Other points to consider are the following:

  • A blog post should contain at least 300 words in order to rank.
  • Longer blog posts of 1,000+ words have a higher chance of ranking well. More content means Google can better understand what your post is about (providing necessary context), helping it move up in the search rankings.

Readability often plays its part as well. Keep your posts readable.

Long form content in addition to user-created video is a basic recipe for success.

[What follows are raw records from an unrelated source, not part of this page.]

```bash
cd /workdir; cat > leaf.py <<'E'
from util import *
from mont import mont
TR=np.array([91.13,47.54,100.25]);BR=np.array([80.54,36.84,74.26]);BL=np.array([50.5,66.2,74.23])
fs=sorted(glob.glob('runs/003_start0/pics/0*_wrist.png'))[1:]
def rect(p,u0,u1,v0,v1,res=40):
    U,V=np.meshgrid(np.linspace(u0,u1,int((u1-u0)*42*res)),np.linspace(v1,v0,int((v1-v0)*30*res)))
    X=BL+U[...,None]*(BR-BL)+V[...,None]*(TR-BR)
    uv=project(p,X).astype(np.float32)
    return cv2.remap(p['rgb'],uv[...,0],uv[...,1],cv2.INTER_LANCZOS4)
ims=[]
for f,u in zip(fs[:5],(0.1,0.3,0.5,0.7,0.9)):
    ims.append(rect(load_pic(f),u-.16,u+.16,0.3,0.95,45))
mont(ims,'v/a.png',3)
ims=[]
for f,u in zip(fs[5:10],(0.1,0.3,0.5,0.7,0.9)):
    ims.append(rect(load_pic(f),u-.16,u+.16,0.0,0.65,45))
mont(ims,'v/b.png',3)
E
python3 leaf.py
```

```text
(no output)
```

The summary: long form content performs better than any other. Include facts, research, and experience. Don’t use white-label (duplicate) content provided by article services in isolation - generic is boring.

Article Keyword Density

If you were to produce a word cloud of each page you would expect your primary keywords to be represented more than any other. If you were to produce a cloud of each paragraph, the keywords should be contextually relevant to that block of content. Although not as important as it once was, Google may use keywords to determine the topic of a webpage. However, they’re more interested in page context – they’re clever enough (most of the time) to piece together your content, internal and external links, and various tags to construct a semantically relevant graph of your page.

Our SEO booklet introduces post curation and provides a working example of how tags, categories, titles, internal linking, and so on should be used (the SEO booklet is sent to all of those on virtually any of our lists). For the most part, however, ignore keywords in your content; write for your audience. Our experience tells us that Google is clever enough to determine context and rewards you appropriately.

Write for your audiencenot Google.

Conclusion

Much of the content you write about may be driven by a short video you create, or one that you have shared onto LinkedIn or elsewhere (you can embed that video directly on your site to improve up on your social exposure). All video content can be repurposed into something else, and the video negates the need for a large content dump.

We introduce the need for a marketing plan and content strategy in another article, and we show you how Yabber keeps track of all your content goals and engagement (it's pointless creating content if you cannot measure the success of your efforts).

Ignore anybody in the industry that tells you a content strategy is not important (this is usually a method of assigning value to their crappy Facebook Program). These charlatans are objectively wrong, and we'd argue, professionally negligent in their messaging. The one common attribute our most successful clients have in common is their commitment to providing the content their audience is craving.

You're not in the business of writing home loans (necessarily) - you're in the business of providing an education to those that are looking for you. You're not just a finance broker. By definition, you're also the primary product you're marketing (this obviously varies with bigger businesses where a brand becomes the subject) - let your blog reflect your positioning, brand, personality, and company culture. If you perform your marketing function better than the next guy you'll win more business.